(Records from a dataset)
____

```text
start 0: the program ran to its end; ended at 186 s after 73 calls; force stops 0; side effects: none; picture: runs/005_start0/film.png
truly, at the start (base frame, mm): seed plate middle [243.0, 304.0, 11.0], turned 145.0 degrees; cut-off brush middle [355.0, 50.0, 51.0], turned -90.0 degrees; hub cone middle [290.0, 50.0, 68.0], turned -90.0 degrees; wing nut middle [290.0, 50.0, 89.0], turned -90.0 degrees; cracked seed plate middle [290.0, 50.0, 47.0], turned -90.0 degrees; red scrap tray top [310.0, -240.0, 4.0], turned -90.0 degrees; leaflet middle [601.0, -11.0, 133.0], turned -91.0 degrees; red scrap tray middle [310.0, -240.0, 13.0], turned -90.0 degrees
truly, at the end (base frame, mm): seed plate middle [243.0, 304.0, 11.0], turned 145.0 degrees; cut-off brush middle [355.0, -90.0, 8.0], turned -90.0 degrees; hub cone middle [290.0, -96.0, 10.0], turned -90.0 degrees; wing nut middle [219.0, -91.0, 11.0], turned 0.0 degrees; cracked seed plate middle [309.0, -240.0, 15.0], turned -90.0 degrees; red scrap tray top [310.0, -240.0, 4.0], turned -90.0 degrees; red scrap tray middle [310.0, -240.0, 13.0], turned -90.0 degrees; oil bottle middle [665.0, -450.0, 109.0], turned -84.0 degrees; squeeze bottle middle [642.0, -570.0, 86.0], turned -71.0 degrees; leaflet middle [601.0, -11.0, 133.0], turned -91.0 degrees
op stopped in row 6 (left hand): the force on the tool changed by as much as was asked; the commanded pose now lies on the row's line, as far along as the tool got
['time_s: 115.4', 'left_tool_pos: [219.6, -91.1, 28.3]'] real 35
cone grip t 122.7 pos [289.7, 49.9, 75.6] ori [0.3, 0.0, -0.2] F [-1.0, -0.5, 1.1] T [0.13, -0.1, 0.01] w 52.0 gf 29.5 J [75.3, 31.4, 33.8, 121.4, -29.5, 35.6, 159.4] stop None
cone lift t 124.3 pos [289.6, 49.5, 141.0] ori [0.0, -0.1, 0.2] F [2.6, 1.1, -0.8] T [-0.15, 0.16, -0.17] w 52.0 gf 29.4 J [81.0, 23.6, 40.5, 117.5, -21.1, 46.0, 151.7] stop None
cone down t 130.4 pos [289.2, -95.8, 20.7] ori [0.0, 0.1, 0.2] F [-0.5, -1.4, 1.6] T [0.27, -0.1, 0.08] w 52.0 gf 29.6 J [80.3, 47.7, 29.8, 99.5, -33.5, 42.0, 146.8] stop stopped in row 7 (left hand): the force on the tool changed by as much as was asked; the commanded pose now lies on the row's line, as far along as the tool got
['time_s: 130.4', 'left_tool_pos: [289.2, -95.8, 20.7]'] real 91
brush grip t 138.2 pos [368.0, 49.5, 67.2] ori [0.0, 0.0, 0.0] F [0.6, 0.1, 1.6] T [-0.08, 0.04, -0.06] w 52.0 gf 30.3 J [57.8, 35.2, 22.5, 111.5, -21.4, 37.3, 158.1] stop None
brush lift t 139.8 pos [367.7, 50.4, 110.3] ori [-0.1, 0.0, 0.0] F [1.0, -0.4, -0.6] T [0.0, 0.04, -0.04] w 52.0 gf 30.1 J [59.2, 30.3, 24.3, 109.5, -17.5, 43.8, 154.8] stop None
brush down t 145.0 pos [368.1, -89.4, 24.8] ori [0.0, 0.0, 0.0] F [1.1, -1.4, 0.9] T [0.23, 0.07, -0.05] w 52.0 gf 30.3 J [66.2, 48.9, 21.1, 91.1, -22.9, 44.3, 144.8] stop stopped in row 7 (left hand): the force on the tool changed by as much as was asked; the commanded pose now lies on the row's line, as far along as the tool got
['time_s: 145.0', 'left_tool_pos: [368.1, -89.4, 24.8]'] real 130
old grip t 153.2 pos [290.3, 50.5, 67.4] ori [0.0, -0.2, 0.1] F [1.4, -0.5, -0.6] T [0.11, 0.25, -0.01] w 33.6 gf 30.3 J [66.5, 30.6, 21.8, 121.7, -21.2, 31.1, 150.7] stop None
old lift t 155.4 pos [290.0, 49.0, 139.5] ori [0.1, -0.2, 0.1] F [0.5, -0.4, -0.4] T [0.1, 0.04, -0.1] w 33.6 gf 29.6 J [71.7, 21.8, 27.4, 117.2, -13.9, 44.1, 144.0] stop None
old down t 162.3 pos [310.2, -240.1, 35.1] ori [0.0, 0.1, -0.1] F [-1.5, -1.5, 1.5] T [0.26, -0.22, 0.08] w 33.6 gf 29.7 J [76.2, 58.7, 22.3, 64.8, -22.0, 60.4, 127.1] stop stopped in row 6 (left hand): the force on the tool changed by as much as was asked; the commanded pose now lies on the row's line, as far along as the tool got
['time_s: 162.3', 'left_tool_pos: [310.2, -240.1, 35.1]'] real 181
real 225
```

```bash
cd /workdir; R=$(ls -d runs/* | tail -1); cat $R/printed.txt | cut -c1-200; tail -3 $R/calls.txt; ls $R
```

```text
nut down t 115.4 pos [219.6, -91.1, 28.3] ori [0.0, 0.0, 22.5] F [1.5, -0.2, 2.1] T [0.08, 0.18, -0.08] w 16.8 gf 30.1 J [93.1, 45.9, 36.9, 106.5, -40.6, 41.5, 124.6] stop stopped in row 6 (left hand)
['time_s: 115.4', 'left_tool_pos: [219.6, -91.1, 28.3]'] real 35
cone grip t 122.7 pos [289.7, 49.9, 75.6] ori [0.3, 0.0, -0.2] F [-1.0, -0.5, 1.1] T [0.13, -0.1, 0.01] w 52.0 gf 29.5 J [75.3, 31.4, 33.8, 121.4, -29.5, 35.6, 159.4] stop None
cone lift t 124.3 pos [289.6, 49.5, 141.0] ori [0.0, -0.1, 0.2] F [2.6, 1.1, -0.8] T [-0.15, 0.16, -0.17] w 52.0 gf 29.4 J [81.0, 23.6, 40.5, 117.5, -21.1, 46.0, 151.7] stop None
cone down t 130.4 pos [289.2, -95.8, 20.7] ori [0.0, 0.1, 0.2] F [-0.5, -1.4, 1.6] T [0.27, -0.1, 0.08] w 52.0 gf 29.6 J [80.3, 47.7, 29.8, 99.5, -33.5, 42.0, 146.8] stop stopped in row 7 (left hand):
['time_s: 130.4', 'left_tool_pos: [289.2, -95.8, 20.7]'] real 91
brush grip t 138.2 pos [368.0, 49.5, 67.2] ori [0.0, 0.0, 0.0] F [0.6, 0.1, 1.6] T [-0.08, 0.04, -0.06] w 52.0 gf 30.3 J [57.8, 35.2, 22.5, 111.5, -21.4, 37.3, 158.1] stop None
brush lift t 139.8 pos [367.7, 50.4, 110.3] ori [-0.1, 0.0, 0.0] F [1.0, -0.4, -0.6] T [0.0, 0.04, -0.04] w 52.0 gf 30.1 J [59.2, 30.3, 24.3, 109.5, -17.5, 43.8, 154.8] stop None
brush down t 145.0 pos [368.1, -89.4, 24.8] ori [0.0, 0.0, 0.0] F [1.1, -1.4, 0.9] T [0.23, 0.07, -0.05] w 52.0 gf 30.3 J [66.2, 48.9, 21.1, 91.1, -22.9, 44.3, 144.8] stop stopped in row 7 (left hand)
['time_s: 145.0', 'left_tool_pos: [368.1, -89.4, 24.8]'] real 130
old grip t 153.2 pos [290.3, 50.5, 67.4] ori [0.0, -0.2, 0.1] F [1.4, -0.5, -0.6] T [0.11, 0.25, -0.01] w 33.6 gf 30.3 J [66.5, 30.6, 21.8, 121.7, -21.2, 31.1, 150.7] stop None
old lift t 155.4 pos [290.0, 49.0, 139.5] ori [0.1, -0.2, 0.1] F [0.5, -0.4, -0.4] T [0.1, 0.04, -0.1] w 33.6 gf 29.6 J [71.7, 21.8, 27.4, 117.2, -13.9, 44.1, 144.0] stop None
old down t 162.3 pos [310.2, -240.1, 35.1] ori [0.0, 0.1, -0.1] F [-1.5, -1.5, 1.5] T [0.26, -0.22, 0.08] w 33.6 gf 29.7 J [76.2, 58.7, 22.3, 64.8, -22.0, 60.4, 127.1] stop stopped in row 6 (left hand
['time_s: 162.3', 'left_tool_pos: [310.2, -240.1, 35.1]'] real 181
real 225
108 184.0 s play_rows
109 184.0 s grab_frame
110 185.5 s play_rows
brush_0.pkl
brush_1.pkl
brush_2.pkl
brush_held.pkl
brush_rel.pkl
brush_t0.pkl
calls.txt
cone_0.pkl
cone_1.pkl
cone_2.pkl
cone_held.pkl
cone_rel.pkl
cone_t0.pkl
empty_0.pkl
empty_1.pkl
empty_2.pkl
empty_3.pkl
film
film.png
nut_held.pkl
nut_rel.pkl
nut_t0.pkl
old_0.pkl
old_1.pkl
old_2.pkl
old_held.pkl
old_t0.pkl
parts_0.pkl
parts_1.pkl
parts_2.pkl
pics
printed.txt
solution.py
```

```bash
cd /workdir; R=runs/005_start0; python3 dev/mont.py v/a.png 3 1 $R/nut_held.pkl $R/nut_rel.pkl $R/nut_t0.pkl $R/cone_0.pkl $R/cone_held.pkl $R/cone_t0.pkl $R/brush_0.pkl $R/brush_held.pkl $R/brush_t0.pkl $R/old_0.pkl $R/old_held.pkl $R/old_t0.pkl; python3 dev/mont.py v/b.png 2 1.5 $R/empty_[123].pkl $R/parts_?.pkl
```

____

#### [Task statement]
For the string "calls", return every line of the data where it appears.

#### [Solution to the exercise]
start 0: the program ran to its end; ended at 186 s after 73 calls; force stops 0; side effects: none; picture: runs/005_start0/film.png
cd /workdir; R=$(ls -d runs/* | tail -1); cat $R/printed.txt | cut -c1-200; tail -3 $R/calls.txt; ls $R
calls.txt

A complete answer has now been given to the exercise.